Alexander Crizzle


Dr. Alexander Crizzle is an Assistant Professor in the School of Public Health at the University of Saskatchewan. He has expertise in program evaluation and is a credentialed evaluator, a designation offered through the Canadian Evaluation Society. Dr. Crizzle has a strong research track record having led both small and large grant teams as Principle Investigator and has worked with community-based organizations on a ground level to develop or enhance their programs.
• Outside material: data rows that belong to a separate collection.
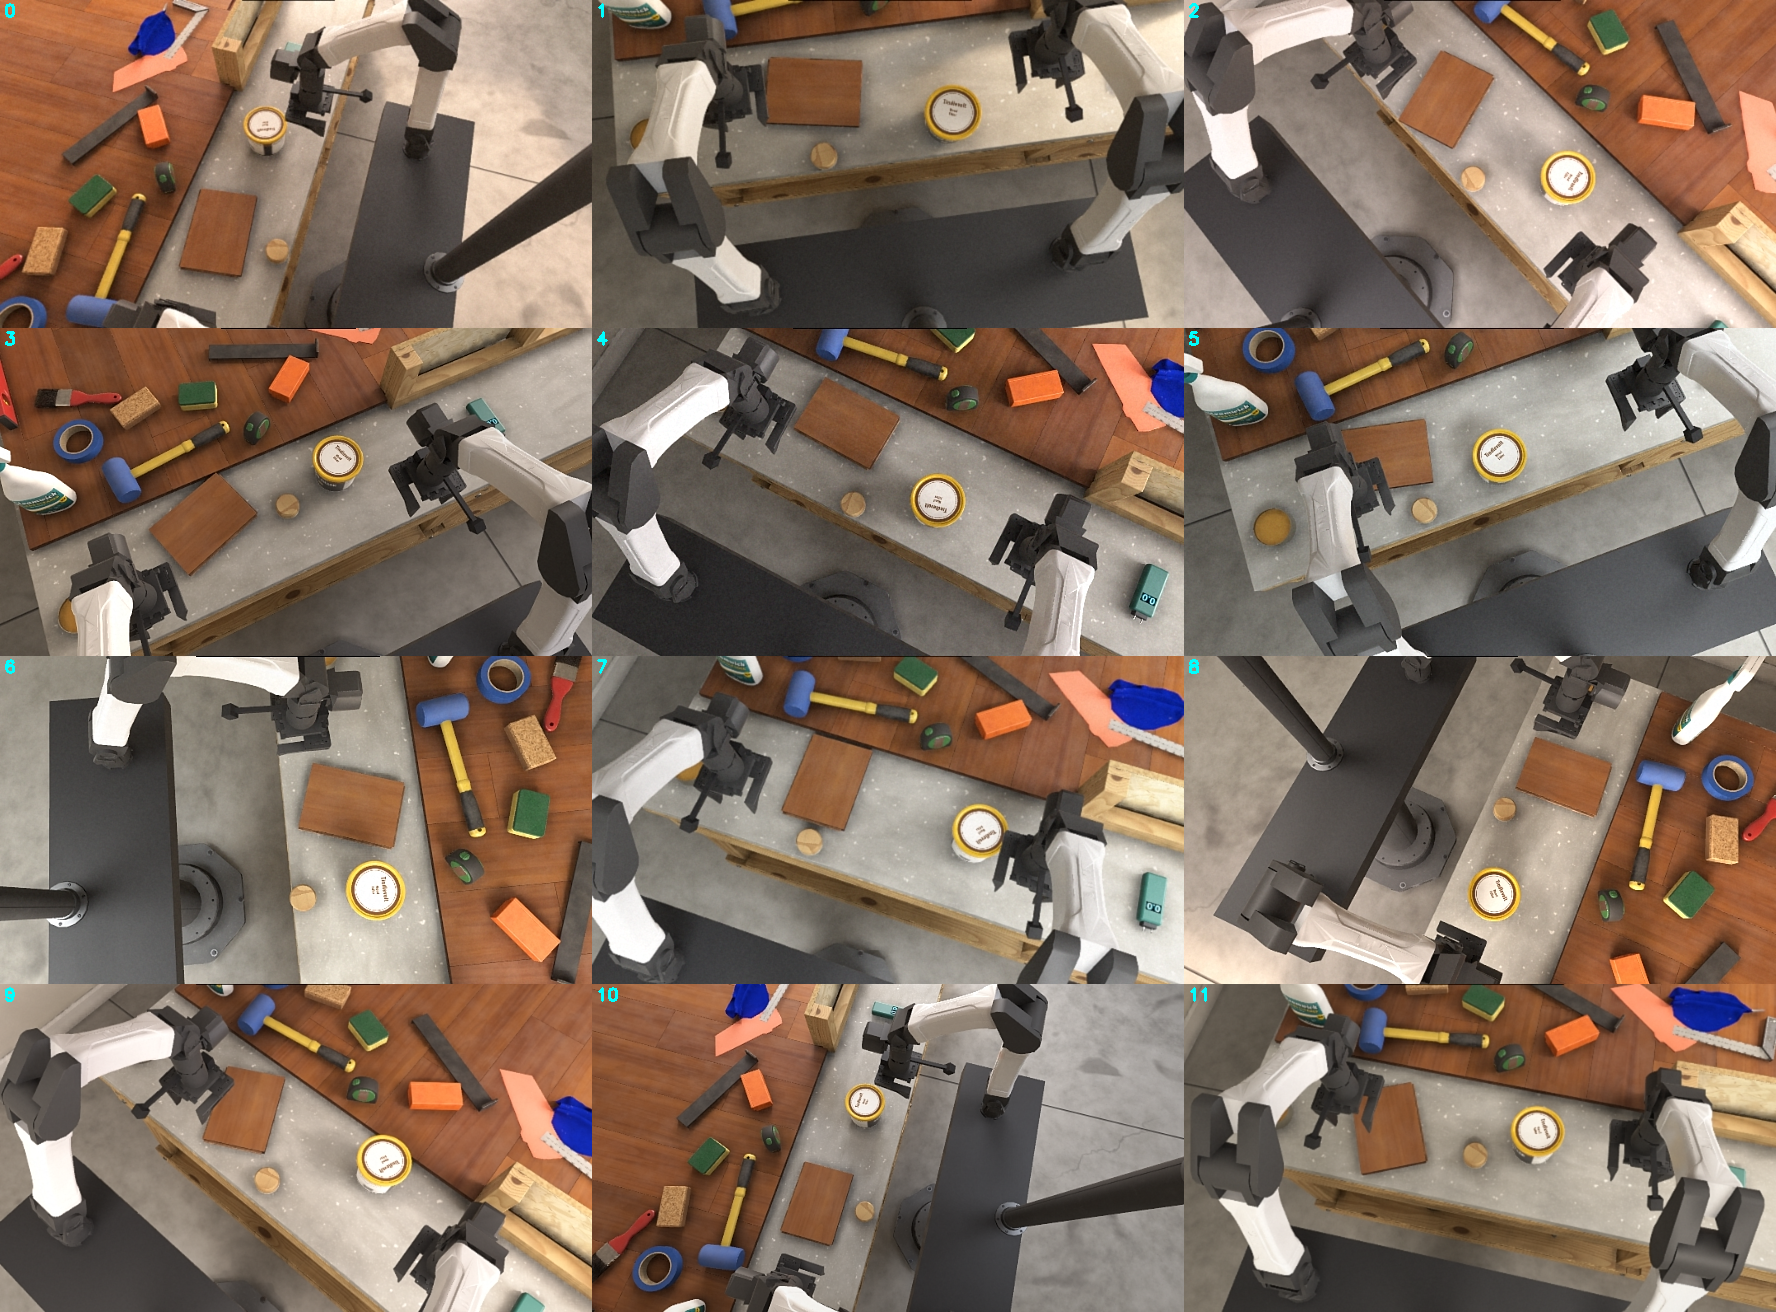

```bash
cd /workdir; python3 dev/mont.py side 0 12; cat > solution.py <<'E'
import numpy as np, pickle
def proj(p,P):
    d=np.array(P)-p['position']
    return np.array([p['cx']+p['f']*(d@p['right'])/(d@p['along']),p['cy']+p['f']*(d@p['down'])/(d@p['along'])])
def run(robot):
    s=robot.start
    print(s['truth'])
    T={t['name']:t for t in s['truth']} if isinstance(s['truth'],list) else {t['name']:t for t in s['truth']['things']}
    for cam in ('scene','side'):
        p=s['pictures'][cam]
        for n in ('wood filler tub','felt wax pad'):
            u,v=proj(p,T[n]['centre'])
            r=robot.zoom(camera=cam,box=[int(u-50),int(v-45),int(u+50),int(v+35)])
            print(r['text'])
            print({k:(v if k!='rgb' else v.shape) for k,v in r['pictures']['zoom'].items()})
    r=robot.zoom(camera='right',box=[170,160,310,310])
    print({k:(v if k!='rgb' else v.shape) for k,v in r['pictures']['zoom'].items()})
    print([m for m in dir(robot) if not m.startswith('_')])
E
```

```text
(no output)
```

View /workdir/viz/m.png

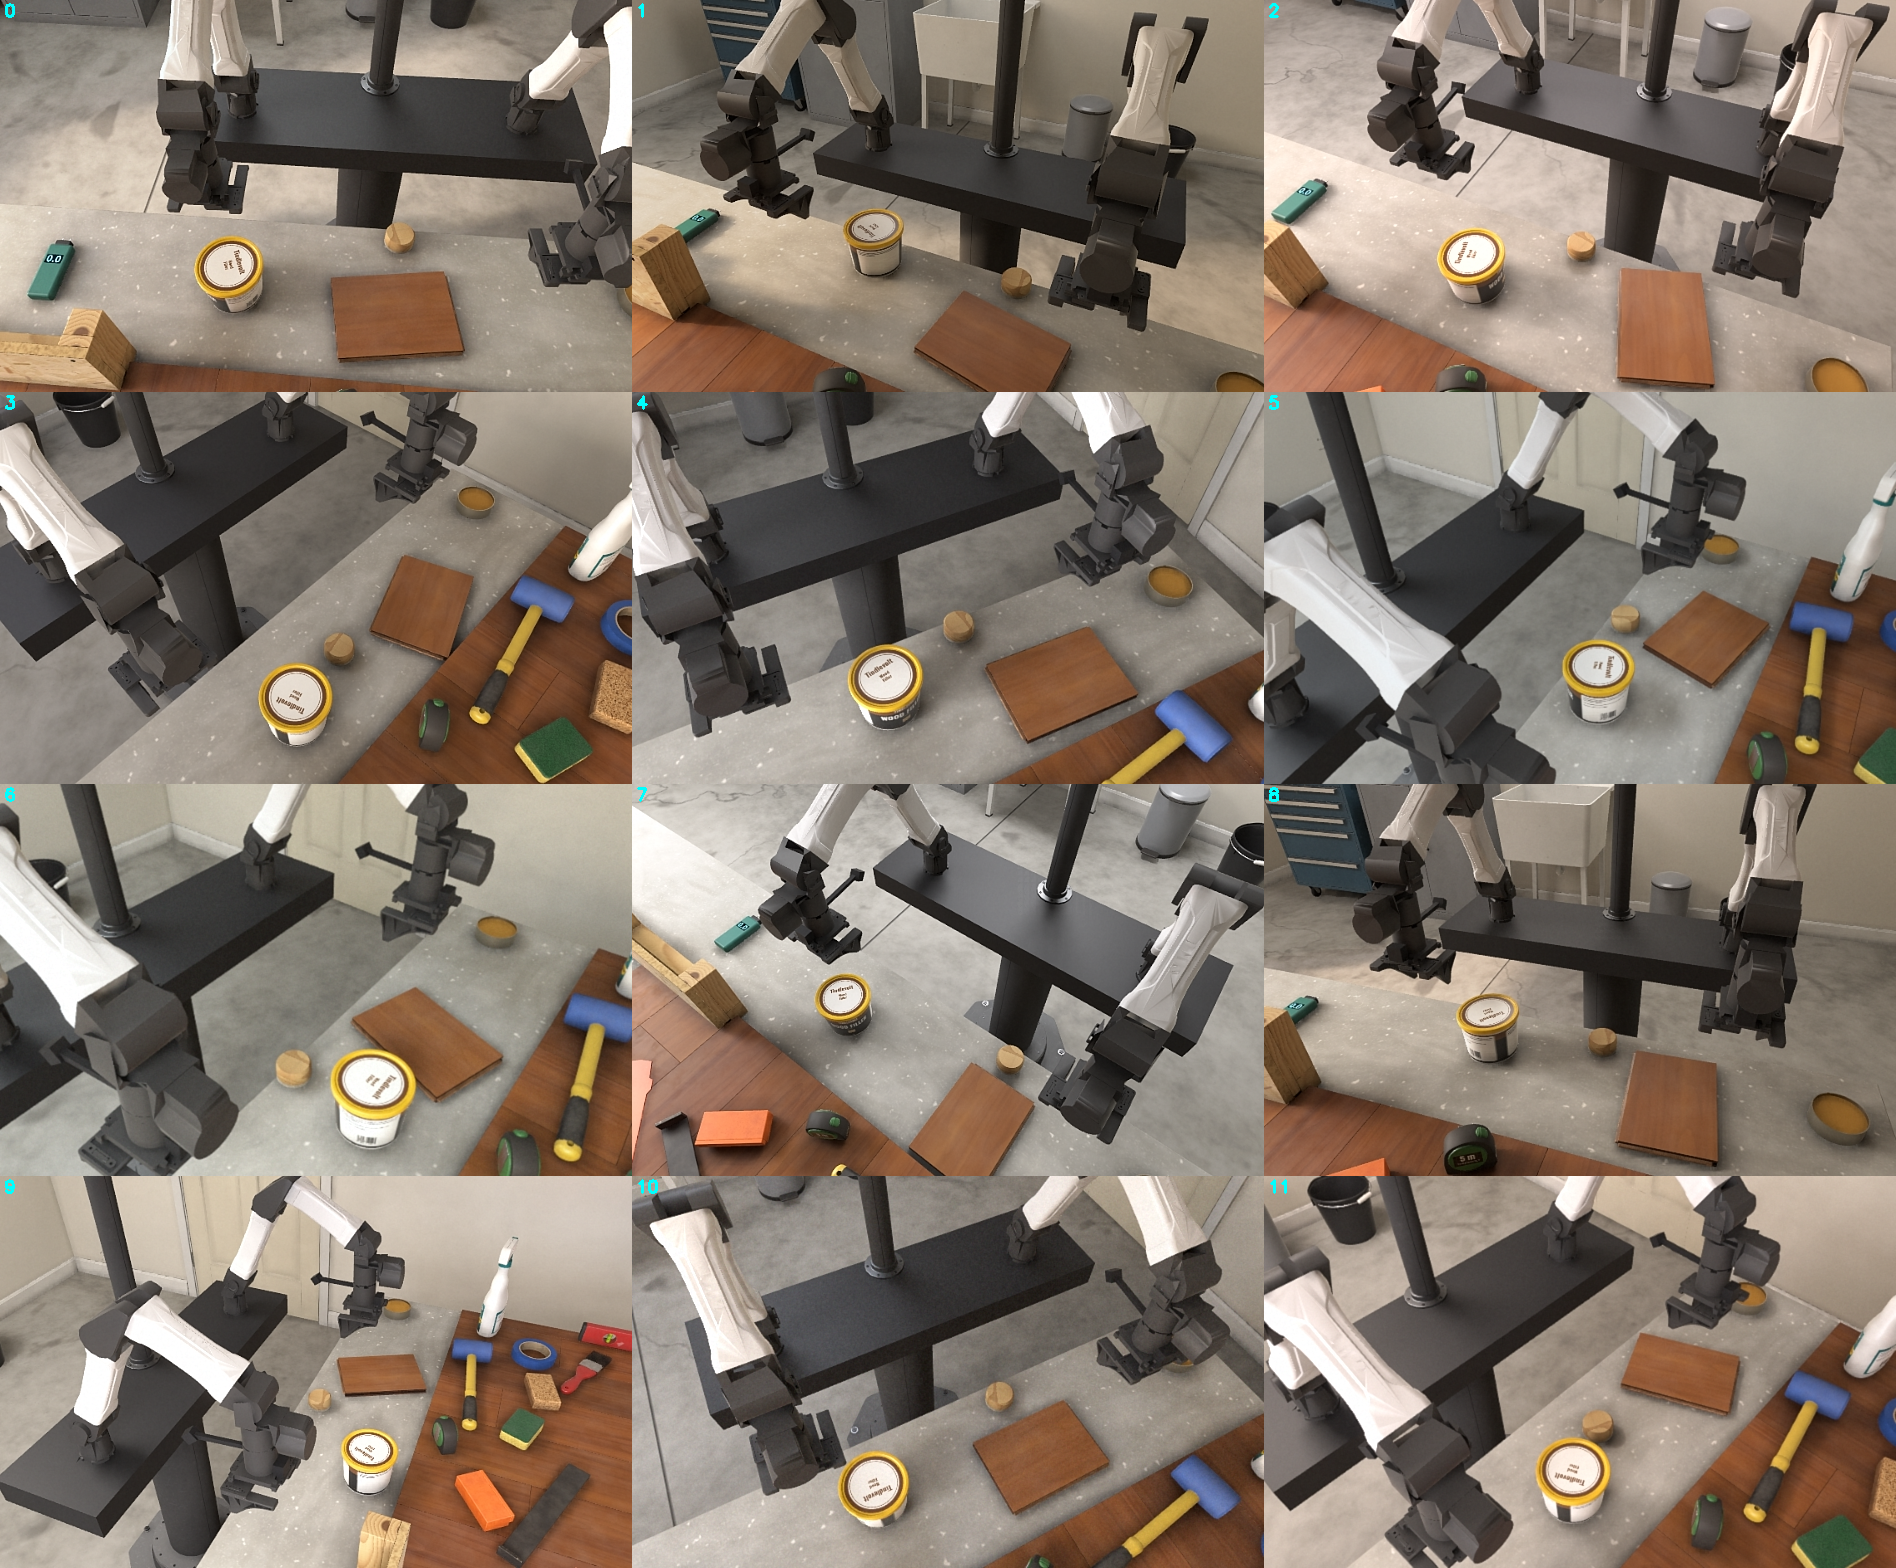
His program of research is focused on gerontology and community mobility, as well as mental health and addictions with a particular focus on Indigenous populations.

Node Funded Project (April 2018)

Title: Improving success of the methadone clinic in Prince Albert, Saskatchewan

Principal Investigators: Alexander Crizzle and Geoffrey Maina, University of Saskatchewan


Colleen Dell, Michael Szafron (University of Saskatchewan)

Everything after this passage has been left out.